Je vois se mouvoir tes courants secs,
je vois grandir des mains interrompues,
j’entends tes végétaux océaniques
crisser de nuit et de fureur secoués,
et je sens mourir des feuilles vers l’intérieur,
incorporant des matières vertes
à ton immobilité désemparée.
Pores, veines, cercles de douceur,
poids, température silencieuse,
flèches collées à ton âme déchue,
êtres endormis dans ta bouche épaisse,
poussière de douce moelle consumée,
cendre pleine d’âmes éteintes,
venez à moi, à mon rêve démesuré,
tombez dans mon alcôve où la nuit tombe
et tombe sans cesse comme une eau brisée,
et à votre vie, à votre mort agrippez-moi,
à vos matériaux soumis, à vos inutiles colombes mortes,
et faisons feu, et silence, et son,
et flambons, et silence, et carillon.
(1904-1973). Residencia en la Tierra.

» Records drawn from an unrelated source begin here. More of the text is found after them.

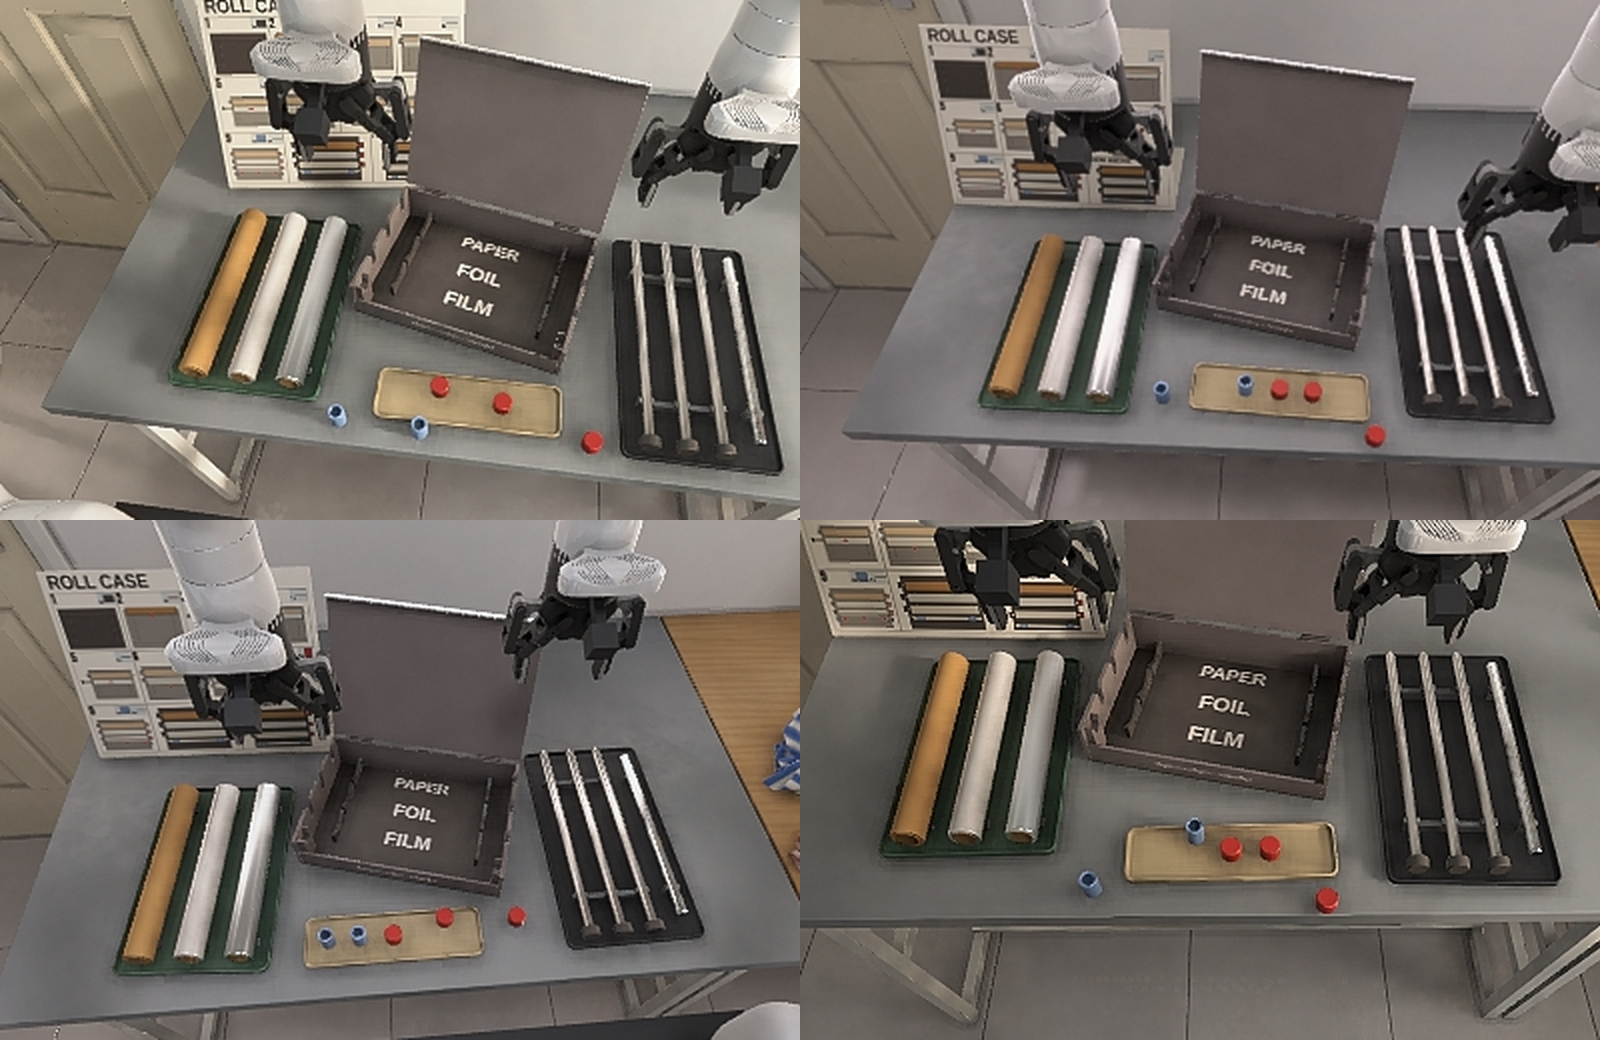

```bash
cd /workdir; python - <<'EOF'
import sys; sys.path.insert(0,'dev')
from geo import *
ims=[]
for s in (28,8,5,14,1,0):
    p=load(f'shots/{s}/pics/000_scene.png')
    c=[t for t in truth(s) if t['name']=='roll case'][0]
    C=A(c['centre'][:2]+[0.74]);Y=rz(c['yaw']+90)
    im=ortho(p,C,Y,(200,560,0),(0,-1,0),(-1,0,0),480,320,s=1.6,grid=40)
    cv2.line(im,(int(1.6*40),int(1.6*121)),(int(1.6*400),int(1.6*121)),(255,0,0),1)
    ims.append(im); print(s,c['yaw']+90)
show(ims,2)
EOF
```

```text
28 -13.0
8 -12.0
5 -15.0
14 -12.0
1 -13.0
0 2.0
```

Ediciones del Árbo, 1935
Traduction de Guy Suarès (sauf pour le mot « crujir » remplacé par Luc Fayard par le mot « crisser »)

Philippe Jaccottet : L’Ignorant (1957)
Plus je vieillis et plus je croîs en ignorance,
plus j’ai vécu, moins je possède et moins je règne.
Tout ce que j’ai, c’est un espace tour à tour
enneigé ou brillant, mais jamais habité.
Où est le donateur, le guide, le gardien?
Je me tiens dans ma chambre et d’abord je me tais
(le silence entre en serviteur mettre un peu d’ordre),
et j’attends qu’un à un les mensonges s’écartent :
que reste-t-il? que reste-t-il à ce mourant
qui l’empêche si bien de mourir?
Quelle force
le fait encor parler entre ses quatre murs?
Pourrais-je le savoir, moi l’ignare et l’inquiet?
Mais je l’entends vraiment qui parle, et sa parole
pénètre avec le jour, encore que bien vague :
« Comme le feu, l’amour n’établit sa clarté
que sur la faute et la beauté des bois en cendres… ».